Cash Payback Period, Net Present Value Method, and Analysis

Elite Apparel Inc. is considering two investment projects. The estimated net cash flows from each project are as follows:

Year Plant Expansion Retail Store Expansion
1 $132,000 $110,000
2 108,000 130,000
3 93,000 89,000
4 84,000 62,000
5 27,000 53,000
Total $444,000 $444,000

Each project requires an investment of $240,000. A rate of 15% has been selected for the net present value analysis.

Present Value of $1 at Compound Interest
Year 6% 10% 12% 15% 20%
1 0.943 0.909 0.893 0.870 0.833
2 0.890 0.826 0.797 0.756 0.694
3 0.840 0.751 0.712 0.658 0.579
4 0.792 0.683 0.636 0.572 0.482
5 0.747 0.621 0.567 0.497 0.402
6 0.705 0.564 0.507 0.432 0.335
7 0.665 0.513 0.452 0.376 0.279
8 0.627 0.467 0.404 0.327 0.233
9 0.592 0.424 0.361 0.284 0.194
10 0.558 0.386 0.322 0.247 0.162

Required:

1a.
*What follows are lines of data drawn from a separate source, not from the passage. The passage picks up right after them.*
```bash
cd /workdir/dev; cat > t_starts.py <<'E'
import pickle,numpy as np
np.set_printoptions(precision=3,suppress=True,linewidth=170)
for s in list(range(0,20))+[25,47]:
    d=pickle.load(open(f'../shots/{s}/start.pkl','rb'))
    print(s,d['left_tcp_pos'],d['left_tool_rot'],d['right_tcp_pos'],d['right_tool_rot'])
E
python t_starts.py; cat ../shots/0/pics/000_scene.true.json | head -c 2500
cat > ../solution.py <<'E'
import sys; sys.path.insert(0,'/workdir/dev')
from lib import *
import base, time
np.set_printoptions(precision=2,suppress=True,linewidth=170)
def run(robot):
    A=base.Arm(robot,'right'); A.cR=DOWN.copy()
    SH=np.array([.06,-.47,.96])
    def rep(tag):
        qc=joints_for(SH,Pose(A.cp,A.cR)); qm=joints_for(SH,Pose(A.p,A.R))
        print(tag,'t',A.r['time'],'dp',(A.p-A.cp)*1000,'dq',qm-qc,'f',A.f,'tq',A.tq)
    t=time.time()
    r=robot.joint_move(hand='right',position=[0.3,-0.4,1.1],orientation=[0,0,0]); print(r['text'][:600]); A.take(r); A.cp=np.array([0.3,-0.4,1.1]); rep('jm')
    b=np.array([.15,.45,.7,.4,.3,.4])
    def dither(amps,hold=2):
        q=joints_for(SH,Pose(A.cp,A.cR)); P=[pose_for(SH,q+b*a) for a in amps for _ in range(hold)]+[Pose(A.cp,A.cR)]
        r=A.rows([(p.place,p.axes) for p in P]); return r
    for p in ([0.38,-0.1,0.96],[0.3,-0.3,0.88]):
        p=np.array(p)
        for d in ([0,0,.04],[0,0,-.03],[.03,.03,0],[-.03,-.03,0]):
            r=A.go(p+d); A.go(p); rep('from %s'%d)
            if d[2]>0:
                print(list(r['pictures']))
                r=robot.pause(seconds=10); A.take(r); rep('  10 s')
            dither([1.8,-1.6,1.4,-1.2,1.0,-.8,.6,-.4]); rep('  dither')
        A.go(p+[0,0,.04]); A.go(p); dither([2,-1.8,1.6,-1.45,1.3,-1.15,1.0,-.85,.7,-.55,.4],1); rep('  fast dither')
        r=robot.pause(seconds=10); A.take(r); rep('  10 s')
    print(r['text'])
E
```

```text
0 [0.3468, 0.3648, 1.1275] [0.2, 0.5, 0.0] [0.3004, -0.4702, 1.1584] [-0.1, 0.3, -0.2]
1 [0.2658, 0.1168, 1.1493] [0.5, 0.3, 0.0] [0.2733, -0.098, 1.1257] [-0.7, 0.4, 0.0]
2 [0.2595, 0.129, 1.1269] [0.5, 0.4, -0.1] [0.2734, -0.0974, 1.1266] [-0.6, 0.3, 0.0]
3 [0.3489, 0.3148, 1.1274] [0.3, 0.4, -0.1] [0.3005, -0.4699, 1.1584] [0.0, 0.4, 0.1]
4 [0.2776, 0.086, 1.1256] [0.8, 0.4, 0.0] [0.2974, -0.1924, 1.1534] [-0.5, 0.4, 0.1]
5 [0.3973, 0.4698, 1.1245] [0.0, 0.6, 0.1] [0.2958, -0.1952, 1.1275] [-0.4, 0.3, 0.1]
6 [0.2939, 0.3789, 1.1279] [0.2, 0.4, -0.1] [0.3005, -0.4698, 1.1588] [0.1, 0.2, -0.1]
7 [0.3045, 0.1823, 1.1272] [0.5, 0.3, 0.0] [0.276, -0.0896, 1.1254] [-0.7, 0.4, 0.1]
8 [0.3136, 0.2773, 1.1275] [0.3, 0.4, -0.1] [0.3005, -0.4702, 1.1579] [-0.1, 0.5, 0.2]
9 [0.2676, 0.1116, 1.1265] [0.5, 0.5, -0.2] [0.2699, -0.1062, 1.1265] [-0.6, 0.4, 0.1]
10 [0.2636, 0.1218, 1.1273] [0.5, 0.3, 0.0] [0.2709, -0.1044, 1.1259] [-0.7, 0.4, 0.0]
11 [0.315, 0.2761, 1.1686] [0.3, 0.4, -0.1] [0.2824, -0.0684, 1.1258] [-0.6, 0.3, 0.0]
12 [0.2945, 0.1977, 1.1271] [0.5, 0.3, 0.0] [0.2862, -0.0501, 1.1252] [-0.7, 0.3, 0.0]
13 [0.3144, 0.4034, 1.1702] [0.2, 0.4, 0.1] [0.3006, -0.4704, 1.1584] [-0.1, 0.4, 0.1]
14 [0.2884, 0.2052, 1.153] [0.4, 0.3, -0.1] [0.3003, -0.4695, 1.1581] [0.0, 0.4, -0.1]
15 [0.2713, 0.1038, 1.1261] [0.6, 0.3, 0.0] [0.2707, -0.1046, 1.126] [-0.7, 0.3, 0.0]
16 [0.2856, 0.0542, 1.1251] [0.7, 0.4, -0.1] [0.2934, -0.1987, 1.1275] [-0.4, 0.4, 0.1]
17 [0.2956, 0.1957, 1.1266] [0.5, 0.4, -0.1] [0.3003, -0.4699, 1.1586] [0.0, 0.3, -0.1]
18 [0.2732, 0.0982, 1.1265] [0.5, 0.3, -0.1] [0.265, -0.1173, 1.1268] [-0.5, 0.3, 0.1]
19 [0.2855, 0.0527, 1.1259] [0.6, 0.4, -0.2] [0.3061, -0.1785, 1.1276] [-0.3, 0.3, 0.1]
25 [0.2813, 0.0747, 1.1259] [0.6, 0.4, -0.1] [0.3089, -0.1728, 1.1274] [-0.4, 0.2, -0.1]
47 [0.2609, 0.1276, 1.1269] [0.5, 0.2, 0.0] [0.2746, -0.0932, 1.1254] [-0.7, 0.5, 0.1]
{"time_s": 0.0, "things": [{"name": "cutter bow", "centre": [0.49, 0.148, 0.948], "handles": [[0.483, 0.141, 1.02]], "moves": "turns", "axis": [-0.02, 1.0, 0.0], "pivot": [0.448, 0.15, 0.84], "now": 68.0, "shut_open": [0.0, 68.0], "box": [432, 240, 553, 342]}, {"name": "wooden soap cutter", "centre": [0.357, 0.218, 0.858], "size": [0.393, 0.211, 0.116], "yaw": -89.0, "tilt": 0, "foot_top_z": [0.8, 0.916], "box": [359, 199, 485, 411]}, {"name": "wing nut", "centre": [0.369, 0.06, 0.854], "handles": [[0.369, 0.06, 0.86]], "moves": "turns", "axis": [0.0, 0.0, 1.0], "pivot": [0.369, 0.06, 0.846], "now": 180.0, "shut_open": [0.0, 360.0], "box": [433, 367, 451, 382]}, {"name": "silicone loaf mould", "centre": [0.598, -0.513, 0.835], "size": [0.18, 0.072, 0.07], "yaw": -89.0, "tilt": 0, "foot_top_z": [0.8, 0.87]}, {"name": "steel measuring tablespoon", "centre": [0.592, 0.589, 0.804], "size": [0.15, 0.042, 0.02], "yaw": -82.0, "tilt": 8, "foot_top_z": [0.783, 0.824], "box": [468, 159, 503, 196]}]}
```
Compute the cash payback period for each project.

Cash Payback Period
Plant Expansion 2 years
Retail Store Expansion 2 years

1b. Compute the net present value. Use the present value of $1 table above. If required, round to the nearest dollar.

Plant Expansion Retail Store Expansion
Total present value of net cash flow $ $
Less amount to be invested
Net present value $ $

2. Because of the timing of the receipt of the net cash flows, the plant expansion offers a higher net present value .

NOTE: I already answered 1a and 2. Just need help with 1b.